Eventually we were ushered into the court, bareheaded, trying very hard to look meek. The opening questions and formalities took up a lot of time, and it really was a terrible strain trying not to laugh when the interpreter solemnly explained to a German captain that one of our party belonged to the Middlesex Regiment. Before getting to business our individual conduct sheets were read out, mine being about as black as it could be. At our request two French majors from Osnabrück were present. Both spoke well on our behalf, explaining that this could only be a quarrel between the French and British in any case, but that they were delighted at what had occurred, and most certainly did not wish to prosecute. Everything went in our favour, and, when the treacling was described, even the presiding Hun general laughed. The public prosecutor, as usual, asked for the maximum punishment, 600 marks fine or 100 days fortress. Whereupon the court rose and left the room, looking justice itself. On their return it was announced that the junior three of our party, who had not actually entered the Frenchman’s room, were let off with a caution, and that all the rest were each fined five hundred marks, or fifty days in a fortress. This showed how they wanted our money; of course the whole thing had been arranged beforehand. On inquiring what the money would go to support we were told that it would probably be the war loan. A few minutes later, after leaving in a rebellious mood, we were lucky enough to meet the two Frenchmen, from whom we learnt that they too had spent the night in cells in the same prison. Later on I was given to understand that before a subsequent court-martial two British officers spent the night on a sort of mattress in a corner of the guardroom.
The return journey was accomplished without incident, except for an attempt on our part to speak to a captured guardsman, who was loading trucks, which was promptly squashed by Wolfe snapping out “Das geht nicht.” Nevertheless, a tin or two of food found its way out of the window.

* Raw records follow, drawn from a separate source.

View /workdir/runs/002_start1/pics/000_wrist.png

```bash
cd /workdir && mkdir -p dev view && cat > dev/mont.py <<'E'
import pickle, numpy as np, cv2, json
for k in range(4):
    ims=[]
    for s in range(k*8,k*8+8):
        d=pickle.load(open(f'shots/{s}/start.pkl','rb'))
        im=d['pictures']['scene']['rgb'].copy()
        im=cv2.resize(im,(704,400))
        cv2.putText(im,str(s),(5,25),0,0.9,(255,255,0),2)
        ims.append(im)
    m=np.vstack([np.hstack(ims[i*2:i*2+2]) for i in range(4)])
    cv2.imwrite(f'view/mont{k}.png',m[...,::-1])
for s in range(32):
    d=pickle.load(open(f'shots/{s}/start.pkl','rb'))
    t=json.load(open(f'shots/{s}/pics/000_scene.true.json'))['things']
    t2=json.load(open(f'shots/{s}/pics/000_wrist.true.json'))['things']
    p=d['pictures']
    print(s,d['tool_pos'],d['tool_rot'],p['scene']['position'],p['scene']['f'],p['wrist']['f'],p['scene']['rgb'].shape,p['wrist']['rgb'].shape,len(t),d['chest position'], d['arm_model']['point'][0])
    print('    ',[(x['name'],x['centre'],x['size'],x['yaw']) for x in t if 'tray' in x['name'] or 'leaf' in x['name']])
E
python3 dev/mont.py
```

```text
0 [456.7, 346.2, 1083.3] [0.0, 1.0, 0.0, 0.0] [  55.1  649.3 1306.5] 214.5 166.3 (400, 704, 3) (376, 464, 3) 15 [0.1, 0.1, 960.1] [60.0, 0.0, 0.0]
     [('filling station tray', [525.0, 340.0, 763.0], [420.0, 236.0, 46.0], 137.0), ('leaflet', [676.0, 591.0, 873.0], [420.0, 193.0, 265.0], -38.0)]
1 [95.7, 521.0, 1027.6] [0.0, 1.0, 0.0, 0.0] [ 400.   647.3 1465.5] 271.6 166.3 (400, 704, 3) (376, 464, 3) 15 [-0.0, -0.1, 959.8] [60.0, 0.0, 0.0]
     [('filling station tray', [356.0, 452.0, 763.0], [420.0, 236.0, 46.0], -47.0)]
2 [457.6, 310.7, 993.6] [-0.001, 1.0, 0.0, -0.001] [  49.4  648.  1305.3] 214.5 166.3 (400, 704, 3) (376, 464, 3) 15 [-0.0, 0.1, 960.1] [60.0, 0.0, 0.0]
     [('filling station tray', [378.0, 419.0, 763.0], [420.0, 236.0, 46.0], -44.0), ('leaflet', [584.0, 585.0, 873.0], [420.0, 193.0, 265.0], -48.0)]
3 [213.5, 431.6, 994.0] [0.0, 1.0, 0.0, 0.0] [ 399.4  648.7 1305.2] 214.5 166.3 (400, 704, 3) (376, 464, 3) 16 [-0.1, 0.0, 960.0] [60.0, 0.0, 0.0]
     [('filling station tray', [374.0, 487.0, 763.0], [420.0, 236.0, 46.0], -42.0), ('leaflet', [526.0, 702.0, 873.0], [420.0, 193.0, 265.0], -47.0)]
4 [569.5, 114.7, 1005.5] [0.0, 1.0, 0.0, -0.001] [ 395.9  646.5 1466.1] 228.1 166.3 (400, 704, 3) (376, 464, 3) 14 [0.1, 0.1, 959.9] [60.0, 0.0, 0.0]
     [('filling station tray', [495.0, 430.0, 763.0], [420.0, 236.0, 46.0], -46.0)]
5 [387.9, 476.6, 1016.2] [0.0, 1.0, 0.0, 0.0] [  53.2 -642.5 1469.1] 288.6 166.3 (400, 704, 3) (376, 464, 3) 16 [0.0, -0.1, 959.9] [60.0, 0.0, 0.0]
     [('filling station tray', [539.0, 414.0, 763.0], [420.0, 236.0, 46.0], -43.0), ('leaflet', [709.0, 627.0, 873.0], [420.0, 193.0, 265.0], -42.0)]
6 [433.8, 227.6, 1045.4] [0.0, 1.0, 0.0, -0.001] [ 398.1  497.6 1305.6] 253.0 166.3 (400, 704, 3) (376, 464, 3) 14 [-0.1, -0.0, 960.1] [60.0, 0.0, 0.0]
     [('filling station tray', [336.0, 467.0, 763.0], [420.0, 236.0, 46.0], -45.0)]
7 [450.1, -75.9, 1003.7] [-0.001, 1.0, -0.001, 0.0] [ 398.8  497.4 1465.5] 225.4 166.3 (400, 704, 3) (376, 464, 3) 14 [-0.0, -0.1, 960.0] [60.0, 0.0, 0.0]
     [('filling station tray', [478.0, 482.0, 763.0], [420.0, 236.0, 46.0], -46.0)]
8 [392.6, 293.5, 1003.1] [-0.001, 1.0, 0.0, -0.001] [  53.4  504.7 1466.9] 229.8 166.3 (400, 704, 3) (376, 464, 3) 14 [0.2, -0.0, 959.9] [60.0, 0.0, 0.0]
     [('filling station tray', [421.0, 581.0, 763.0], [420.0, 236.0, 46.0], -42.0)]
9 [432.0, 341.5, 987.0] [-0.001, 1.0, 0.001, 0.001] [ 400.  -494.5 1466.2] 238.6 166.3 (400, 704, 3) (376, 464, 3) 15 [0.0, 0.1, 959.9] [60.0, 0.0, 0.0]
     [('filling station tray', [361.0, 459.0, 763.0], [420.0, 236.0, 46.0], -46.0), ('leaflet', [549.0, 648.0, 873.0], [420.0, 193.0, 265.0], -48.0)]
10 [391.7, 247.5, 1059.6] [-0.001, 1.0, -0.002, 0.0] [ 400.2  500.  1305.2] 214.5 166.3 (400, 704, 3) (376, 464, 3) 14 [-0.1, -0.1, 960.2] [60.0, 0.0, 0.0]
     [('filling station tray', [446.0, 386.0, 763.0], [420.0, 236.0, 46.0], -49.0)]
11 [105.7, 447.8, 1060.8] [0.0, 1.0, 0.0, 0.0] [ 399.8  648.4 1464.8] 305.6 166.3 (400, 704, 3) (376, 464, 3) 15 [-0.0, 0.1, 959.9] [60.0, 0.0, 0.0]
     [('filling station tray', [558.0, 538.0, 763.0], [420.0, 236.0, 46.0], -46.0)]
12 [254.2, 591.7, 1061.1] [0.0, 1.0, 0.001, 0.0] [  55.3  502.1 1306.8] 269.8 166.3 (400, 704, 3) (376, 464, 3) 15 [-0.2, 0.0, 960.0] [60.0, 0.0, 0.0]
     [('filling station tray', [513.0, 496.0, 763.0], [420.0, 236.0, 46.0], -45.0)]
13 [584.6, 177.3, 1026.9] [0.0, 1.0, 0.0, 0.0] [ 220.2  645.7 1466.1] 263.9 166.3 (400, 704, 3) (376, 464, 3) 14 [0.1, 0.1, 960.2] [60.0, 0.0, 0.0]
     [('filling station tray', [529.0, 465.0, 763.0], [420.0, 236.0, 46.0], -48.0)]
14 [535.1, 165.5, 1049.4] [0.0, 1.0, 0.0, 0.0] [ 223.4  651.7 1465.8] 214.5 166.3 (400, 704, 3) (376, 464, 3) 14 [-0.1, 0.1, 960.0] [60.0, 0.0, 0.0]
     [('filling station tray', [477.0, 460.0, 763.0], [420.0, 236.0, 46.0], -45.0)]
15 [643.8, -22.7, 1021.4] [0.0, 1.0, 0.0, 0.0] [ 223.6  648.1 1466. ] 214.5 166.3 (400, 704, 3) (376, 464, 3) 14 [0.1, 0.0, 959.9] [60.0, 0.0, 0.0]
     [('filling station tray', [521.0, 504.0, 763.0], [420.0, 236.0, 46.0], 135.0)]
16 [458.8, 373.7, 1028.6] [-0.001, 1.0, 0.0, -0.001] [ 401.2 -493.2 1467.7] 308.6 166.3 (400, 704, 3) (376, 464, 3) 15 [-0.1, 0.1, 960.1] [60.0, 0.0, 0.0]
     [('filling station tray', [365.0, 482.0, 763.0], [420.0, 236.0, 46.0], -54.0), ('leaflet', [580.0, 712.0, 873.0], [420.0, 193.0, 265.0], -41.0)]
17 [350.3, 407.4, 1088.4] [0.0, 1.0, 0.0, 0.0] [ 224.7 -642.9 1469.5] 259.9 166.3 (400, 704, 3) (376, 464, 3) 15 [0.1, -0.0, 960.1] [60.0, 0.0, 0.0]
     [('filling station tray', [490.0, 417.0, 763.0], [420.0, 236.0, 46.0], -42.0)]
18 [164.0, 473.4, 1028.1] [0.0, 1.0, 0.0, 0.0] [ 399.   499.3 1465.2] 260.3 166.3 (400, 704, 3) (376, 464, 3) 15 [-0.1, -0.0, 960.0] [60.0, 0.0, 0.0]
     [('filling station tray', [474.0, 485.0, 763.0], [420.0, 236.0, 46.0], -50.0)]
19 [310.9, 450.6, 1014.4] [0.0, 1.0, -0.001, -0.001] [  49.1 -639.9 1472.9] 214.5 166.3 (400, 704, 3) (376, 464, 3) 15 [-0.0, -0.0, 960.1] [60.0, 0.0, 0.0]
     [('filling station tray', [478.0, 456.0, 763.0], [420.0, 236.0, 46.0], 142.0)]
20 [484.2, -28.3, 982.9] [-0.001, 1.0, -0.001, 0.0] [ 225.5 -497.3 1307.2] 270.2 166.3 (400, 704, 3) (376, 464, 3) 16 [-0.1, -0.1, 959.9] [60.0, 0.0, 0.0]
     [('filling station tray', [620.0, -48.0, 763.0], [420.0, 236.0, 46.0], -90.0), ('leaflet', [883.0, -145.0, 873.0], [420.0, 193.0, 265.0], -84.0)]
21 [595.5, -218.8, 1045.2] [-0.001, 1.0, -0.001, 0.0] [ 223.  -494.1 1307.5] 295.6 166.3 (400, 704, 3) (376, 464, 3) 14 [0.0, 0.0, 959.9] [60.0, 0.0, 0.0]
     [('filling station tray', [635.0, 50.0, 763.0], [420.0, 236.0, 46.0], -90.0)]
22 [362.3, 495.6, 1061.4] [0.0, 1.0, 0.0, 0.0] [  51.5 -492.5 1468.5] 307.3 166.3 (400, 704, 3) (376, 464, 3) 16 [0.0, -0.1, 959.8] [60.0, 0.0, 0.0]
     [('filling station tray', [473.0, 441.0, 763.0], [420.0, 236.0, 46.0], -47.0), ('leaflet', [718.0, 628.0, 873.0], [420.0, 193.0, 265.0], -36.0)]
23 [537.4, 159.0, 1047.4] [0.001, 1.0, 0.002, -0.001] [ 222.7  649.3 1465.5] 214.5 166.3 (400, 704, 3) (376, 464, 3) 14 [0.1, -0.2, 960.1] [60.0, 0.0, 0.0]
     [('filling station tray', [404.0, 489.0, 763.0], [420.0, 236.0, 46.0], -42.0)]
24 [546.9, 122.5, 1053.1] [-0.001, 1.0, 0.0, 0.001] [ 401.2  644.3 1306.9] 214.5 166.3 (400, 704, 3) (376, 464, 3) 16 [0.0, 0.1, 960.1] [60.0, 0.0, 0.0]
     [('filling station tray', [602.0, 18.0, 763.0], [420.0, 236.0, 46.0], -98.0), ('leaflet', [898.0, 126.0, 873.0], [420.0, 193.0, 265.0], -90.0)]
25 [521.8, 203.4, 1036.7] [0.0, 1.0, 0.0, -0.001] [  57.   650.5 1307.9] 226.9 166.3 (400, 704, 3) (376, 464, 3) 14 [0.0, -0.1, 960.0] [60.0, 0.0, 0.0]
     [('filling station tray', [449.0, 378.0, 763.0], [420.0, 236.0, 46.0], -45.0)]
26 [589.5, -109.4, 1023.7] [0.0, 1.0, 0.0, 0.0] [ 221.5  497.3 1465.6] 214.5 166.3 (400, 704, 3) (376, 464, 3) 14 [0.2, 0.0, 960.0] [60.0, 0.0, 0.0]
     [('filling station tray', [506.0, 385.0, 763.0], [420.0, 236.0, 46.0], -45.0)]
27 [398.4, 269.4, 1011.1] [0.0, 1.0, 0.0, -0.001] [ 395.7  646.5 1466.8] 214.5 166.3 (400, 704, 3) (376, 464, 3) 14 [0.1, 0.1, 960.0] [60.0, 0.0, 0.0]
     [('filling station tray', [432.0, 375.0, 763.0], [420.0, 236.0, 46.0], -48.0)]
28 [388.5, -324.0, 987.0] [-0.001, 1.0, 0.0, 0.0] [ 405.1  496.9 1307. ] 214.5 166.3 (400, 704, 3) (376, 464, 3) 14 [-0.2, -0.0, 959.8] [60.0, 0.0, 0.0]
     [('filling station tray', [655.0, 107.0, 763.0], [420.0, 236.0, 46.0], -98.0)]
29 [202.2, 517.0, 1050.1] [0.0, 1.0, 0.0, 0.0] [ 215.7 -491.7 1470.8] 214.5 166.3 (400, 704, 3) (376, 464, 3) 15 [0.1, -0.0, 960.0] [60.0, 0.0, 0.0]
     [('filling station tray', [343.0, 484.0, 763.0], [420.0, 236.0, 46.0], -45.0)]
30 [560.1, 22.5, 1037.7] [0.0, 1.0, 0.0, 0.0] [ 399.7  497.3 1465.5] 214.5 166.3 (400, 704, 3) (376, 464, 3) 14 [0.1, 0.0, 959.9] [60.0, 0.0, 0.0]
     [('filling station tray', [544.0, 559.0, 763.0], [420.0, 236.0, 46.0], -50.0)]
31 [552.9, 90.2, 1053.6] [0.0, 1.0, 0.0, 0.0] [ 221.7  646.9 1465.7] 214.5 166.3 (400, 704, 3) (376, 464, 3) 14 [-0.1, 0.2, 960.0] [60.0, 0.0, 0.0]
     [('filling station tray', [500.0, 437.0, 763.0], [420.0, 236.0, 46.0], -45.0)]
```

The weather at Clausthal, after a brief interval of snowstorms, became beautifully warm, and the prospect of spending the summer in the Hartz Mountains was almost alluring. About this time General Friedrichs (in charge of prisoners of war) made a speech in the Reichstag, in the course of which he stated that the English treated their prisoners better than any other nation (or so the translation read), and went on to say that in return English prisoners must receive good treatment, so that at the conclusion of hostilities they would take back good remembrances of Germany to their own country. In my case things certainly did change (I expect as a result of the speech)—for the worse. A week later thirty-five officers, including myself, were sent to Ströhen, a camp which will certainly be remembered long after peace is declared, but I doubt if the memory will be a pleasant one.